ANKARA – Le président turc Recep Tayyip Erdogan a augmenté la pression sur Stockholm vendredi avant sa rencontre critique de lundi avec le premier ministre suédois Ulf Kristersson au sujet de la candidature de la nation nordique à l’OTAN.

Dans une allocution télévisée à Istanbul, Erdogan s’en est pris à la Suède et à d’autres capitales occidentales qui ont fait pression pour que l’adhésion de la Suède soit finalisée avant le sommet annuel de l’OTAN des 11 et 12 juillet. « L’essence de l’alliance est l’institution de la confiance mutuelle et de la solidarité. Sans cela, il est inutile de parler d’autres sujets », a déclaré M. Erdogan.

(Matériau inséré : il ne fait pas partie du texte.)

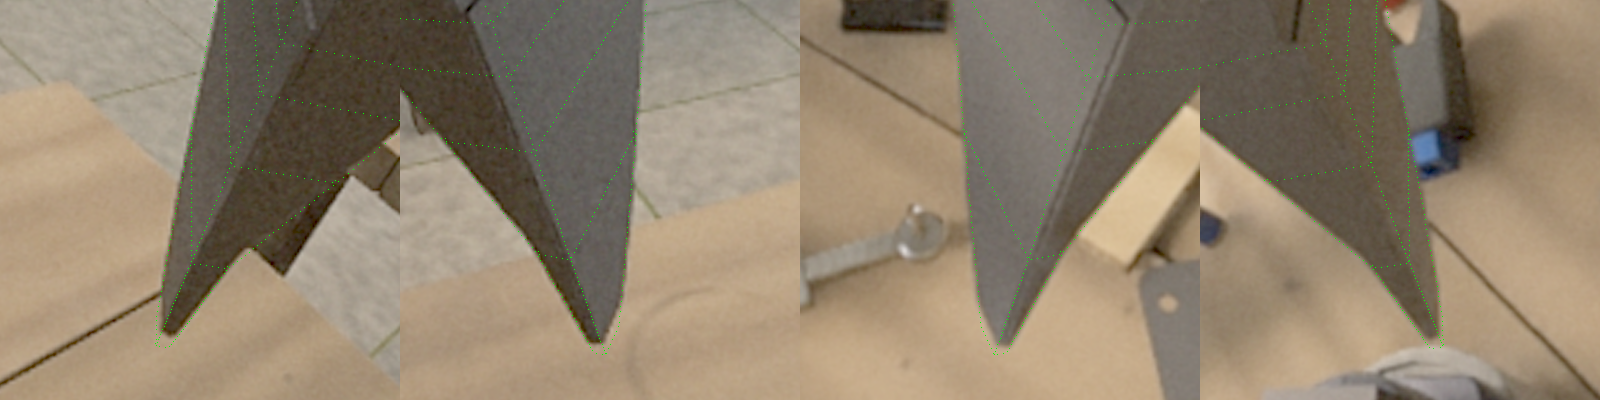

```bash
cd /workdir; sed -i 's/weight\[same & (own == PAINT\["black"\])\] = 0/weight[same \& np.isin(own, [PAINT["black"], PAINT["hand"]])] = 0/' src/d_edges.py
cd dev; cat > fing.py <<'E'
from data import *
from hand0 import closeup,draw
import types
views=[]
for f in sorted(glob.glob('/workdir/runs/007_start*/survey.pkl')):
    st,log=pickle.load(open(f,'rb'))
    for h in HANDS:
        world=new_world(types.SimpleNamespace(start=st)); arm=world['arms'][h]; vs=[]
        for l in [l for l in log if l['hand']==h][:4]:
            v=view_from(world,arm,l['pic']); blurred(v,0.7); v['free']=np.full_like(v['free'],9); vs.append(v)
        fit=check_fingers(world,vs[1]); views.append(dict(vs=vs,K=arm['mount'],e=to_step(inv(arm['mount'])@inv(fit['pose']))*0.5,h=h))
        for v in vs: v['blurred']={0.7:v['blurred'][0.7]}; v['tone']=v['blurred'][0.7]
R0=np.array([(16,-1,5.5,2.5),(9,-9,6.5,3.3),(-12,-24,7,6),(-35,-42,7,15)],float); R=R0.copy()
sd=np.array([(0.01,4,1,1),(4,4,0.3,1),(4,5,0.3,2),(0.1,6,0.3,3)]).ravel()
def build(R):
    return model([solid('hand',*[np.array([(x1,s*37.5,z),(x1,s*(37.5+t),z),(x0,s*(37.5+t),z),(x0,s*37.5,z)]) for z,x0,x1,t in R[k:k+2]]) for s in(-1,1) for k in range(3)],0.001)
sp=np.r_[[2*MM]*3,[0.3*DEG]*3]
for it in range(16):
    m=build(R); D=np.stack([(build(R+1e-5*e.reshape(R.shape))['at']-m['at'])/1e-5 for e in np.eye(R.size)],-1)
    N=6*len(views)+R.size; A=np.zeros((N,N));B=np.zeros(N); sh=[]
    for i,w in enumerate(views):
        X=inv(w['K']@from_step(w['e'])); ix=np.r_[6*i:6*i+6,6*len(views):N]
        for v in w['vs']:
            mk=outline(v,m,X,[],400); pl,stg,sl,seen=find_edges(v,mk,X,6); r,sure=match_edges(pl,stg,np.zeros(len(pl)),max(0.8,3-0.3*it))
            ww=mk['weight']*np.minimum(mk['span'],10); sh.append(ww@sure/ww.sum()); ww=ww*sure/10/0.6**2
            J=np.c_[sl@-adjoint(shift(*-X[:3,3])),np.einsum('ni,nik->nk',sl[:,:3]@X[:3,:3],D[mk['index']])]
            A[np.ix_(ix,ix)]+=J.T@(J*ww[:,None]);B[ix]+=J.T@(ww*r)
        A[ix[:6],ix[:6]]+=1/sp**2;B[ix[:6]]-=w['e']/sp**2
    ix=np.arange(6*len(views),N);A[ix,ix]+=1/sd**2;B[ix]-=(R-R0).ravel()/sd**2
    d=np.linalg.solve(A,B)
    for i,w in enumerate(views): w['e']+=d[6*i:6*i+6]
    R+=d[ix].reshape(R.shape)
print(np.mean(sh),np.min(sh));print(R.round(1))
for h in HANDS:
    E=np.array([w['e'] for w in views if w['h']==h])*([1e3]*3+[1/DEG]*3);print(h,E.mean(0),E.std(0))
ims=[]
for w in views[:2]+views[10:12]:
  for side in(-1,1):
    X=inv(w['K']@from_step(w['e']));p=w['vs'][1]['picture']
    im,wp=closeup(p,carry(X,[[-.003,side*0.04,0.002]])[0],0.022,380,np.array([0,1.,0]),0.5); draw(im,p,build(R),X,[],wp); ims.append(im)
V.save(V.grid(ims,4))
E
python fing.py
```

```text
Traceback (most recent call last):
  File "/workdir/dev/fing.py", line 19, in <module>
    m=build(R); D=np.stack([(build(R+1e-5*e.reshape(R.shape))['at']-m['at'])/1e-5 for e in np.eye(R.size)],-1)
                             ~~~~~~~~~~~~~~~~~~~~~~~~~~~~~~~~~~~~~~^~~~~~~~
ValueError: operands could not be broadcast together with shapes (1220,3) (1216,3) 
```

« Ceux qui nous conseillent devraient d’abord répondre franchement à ces questions : comment la Turquie peut-elle faire confiance à un pays où des terroristes se promènent dans les rues ?

Lors de sa rencontre avec M. Kristersson à la Maison Blanche en début de semaine, le président américain Joe Biden a déclaré que son pays soutenait « pleinement, pleinement, pleinement » l’adhésion de la Suède et qu’il l’attendait « avec impatience ».

Erdogan et Kristersson doivent se rencontrer avant le sommet de l’Union européenne à Vilnius, capitale de la Lituanie, lundi, dans le but de convaincre Ankara de changer d’avis à la onzième heure, d’abandonner ses exigences strictes à l’égard de Stockholm et de ratifier l’adhésion de la nation nordique. Le processus d’adhésion requiert un consensus entre tous les membres de l’OTAN. La Hongrie et la Turquie ont été les seuls à s’y opposer, mais Budapest a fait savoir cette semaine qu’elle ne traînerait pas les pieds une fois que la Turquie aurait approuvé l’adhésion.

Les discussions de haut niveau de jeudi entre les ministres des Affaires étrangères turc et suédois et le chef de l’OTAN n’ont donné aucun signe de progrès, les deux parties réitérant leurs positions divergentes. Le ministre turc des Affaires étrangères, Hakan Fidan, a insisté pour que Stockholm prenne des mesures plus concrètes, tandis que son homologue suédois, Tobias Billstrom, a insisté sur le fait que son pays avait rempli ses engagements envers la Turquie.

La Suède a modifié ses lois antiterroristes et amendé sa constitution conformément aux exigences d’Ankara. La Turquie continue cependant de faire pression sur la Suède pour qu’elle restreigne davantage les activités des groupes qu’elle considère comme des organisations terroristes et qu’elle extrade ou déporte leurs membres.

S’exprimant vendredi, Erdogan a réitéré la demande de son pays pour une répression des adeptes de l’ecclésiastique sunnite Fethullah Gulen, basé aux États-Unis, ainsi que des groupes et des individus prétendument liés au Parti des travailleurs du Kurdistan, interdit, qui mène un conflit armé contre l’État turc pour l’autonomie depuis 1984.

« Ceux qui veulent faire preuve de solidarité au sein de l’OTAN ne peuvent justifier leur soutien aux meurtriers qui ont tenté un coup d’État en Turquie et tué des milliers de nos concitoyens au cours des 40 dernières années », a-t-il déclaré. Ankara accuse le mouvement Gulen d’avoir orchestré la tentative de coup d’État de 2016 et l’a désigné comme organisation terroriste.